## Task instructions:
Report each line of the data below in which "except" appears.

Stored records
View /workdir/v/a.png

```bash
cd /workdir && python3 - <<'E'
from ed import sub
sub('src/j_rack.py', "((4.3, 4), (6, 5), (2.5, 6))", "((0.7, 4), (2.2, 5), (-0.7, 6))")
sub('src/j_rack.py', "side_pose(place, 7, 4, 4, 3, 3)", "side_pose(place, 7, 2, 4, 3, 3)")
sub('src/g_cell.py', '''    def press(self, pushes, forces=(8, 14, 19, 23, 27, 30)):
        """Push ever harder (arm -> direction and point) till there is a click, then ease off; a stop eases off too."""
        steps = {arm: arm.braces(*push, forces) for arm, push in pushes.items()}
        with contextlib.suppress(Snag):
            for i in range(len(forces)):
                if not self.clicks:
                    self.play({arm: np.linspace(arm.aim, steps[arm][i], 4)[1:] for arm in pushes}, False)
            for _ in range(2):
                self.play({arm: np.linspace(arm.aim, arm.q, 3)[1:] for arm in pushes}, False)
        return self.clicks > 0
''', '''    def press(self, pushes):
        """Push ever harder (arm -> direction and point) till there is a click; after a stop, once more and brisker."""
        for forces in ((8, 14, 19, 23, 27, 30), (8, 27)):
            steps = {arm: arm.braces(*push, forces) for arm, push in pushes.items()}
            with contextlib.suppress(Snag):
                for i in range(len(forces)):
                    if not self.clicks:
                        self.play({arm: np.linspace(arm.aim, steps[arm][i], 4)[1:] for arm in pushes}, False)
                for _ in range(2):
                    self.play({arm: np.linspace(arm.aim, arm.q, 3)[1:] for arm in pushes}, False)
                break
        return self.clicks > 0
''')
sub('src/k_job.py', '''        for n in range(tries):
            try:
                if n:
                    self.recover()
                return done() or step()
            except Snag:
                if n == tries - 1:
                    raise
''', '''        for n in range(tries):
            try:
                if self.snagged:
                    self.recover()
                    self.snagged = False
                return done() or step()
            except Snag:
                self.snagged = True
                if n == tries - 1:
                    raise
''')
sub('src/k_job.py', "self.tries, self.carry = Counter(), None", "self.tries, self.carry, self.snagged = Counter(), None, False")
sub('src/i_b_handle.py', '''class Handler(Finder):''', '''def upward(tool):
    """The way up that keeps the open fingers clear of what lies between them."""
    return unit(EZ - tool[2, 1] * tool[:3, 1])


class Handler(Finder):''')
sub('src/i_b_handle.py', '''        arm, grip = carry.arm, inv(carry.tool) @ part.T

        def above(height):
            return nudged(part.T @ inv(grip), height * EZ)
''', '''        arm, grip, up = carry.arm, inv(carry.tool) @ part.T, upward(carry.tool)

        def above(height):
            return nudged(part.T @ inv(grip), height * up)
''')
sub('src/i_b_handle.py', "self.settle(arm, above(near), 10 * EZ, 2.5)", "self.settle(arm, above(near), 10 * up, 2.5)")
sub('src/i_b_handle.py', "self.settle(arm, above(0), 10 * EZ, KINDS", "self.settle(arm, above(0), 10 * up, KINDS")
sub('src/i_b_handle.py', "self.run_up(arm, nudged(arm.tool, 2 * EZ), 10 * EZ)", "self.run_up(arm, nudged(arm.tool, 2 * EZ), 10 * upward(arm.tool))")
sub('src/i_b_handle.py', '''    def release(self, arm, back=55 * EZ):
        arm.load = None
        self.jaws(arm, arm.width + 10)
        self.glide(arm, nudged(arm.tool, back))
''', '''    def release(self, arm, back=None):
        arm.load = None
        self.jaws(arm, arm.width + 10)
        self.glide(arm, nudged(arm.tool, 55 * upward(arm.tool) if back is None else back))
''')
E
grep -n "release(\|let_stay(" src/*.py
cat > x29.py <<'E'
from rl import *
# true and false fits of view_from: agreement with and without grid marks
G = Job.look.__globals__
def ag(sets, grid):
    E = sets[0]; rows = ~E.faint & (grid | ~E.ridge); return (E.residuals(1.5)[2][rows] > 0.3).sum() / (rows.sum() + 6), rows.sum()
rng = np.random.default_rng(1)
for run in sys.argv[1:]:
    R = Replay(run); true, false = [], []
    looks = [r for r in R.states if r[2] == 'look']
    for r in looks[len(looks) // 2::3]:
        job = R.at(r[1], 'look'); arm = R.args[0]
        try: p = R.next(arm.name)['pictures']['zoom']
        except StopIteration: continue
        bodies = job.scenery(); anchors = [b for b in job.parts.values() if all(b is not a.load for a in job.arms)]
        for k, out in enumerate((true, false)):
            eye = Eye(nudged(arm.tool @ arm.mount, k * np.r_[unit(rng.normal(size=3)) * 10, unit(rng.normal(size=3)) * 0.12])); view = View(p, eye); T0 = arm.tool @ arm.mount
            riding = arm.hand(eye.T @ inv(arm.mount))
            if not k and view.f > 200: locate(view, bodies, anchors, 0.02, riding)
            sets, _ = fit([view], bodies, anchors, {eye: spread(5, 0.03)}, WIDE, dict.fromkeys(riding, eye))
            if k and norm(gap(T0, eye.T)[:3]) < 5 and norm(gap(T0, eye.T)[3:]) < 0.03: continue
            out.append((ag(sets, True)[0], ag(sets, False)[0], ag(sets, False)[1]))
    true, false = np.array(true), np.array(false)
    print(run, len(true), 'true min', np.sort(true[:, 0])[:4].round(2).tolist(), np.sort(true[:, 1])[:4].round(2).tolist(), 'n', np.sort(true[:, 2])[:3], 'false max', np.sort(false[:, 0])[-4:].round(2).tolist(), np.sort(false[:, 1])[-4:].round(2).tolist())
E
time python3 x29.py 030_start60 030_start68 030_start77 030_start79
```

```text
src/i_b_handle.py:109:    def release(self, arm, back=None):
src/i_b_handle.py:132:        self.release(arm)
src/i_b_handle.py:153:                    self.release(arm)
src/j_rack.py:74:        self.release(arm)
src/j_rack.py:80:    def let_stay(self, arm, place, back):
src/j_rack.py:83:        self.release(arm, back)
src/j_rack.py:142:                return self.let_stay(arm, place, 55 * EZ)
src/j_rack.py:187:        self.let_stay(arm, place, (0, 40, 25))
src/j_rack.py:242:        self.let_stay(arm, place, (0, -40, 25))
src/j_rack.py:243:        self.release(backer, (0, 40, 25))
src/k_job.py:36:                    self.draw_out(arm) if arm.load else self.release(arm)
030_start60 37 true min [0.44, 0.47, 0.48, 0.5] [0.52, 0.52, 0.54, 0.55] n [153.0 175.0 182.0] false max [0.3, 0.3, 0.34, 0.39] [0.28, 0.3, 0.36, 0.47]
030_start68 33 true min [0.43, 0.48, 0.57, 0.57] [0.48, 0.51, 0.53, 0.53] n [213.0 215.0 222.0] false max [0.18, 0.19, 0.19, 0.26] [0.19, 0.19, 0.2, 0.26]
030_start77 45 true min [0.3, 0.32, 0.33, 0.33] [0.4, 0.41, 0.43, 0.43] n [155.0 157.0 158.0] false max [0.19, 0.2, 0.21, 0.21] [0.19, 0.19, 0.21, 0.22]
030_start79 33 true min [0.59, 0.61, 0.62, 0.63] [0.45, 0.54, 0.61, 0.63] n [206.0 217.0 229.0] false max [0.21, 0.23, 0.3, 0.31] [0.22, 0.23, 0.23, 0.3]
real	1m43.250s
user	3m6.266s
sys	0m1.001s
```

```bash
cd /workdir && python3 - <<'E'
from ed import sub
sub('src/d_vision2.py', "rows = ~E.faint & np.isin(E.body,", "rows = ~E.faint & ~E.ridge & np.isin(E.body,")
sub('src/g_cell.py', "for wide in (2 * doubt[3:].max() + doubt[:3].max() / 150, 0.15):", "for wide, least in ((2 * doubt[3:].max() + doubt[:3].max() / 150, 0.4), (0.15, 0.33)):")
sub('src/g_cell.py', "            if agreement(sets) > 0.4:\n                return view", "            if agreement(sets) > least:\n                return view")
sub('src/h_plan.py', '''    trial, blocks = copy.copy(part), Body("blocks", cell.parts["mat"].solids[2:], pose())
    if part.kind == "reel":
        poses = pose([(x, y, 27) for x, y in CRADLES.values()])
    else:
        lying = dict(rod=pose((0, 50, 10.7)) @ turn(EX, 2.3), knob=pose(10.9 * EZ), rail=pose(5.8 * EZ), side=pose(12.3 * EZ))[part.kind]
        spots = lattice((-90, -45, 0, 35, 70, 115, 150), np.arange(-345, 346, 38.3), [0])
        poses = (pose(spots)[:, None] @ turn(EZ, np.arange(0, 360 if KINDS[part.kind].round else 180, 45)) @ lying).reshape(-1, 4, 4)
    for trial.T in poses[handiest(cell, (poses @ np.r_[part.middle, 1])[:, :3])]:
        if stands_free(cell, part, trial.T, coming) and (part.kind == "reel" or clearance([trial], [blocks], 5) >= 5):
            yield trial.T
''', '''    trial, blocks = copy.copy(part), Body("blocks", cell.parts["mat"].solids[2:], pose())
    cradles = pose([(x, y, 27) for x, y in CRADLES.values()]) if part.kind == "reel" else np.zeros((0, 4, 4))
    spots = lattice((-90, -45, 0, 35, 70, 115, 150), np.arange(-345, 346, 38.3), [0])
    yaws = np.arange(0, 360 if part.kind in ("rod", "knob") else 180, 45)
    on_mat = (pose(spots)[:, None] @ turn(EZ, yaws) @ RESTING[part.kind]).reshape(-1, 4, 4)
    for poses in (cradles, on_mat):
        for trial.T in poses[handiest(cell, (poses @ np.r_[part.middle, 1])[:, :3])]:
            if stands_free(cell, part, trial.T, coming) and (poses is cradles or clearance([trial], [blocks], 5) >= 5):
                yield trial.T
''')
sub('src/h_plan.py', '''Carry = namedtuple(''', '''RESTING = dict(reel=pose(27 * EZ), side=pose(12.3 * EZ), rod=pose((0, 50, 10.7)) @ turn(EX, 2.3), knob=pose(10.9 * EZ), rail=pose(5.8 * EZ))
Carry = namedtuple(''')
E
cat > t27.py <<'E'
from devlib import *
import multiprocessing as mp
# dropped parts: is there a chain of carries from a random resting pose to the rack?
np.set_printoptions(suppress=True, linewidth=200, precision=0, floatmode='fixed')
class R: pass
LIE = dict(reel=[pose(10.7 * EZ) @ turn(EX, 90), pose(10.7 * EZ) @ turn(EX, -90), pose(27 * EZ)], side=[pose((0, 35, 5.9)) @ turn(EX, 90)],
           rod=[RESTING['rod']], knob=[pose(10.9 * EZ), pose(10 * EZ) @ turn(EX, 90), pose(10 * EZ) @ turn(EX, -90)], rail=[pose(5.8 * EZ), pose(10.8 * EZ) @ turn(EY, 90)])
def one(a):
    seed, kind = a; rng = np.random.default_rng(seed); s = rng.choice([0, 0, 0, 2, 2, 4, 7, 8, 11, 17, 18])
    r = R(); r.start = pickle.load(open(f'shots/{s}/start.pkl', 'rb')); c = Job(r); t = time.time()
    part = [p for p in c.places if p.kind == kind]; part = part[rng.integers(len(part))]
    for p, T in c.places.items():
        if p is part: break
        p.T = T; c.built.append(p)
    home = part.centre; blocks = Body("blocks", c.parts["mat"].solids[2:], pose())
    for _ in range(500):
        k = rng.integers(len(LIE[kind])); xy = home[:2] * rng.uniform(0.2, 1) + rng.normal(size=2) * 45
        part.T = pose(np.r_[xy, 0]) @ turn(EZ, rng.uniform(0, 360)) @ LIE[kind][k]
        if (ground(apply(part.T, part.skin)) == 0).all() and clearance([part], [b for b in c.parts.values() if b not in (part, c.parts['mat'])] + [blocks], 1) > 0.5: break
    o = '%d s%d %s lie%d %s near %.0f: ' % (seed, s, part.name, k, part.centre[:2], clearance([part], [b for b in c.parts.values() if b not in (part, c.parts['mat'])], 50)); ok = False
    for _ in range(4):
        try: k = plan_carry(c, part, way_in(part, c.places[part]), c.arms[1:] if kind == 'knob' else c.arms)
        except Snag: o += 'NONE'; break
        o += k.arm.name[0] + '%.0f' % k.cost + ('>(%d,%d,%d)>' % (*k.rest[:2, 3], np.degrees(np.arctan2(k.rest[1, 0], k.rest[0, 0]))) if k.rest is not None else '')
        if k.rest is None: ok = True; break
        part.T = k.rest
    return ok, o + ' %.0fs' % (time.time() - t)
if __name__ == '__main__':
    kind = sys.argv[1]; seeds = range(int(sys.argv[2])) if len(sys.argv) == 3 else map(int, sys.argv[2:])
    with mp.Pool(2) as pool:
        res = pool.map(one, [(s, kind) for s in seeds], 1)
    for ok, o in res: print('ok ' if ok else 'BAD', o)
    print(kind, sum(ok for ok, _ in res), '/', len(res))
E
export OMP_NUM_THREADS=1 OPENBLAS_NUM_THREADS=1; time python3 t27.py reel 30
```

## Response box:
            except Snag:
            except Snag:
        except StopIteration: continue
        except Snag: o += 'NONE'; break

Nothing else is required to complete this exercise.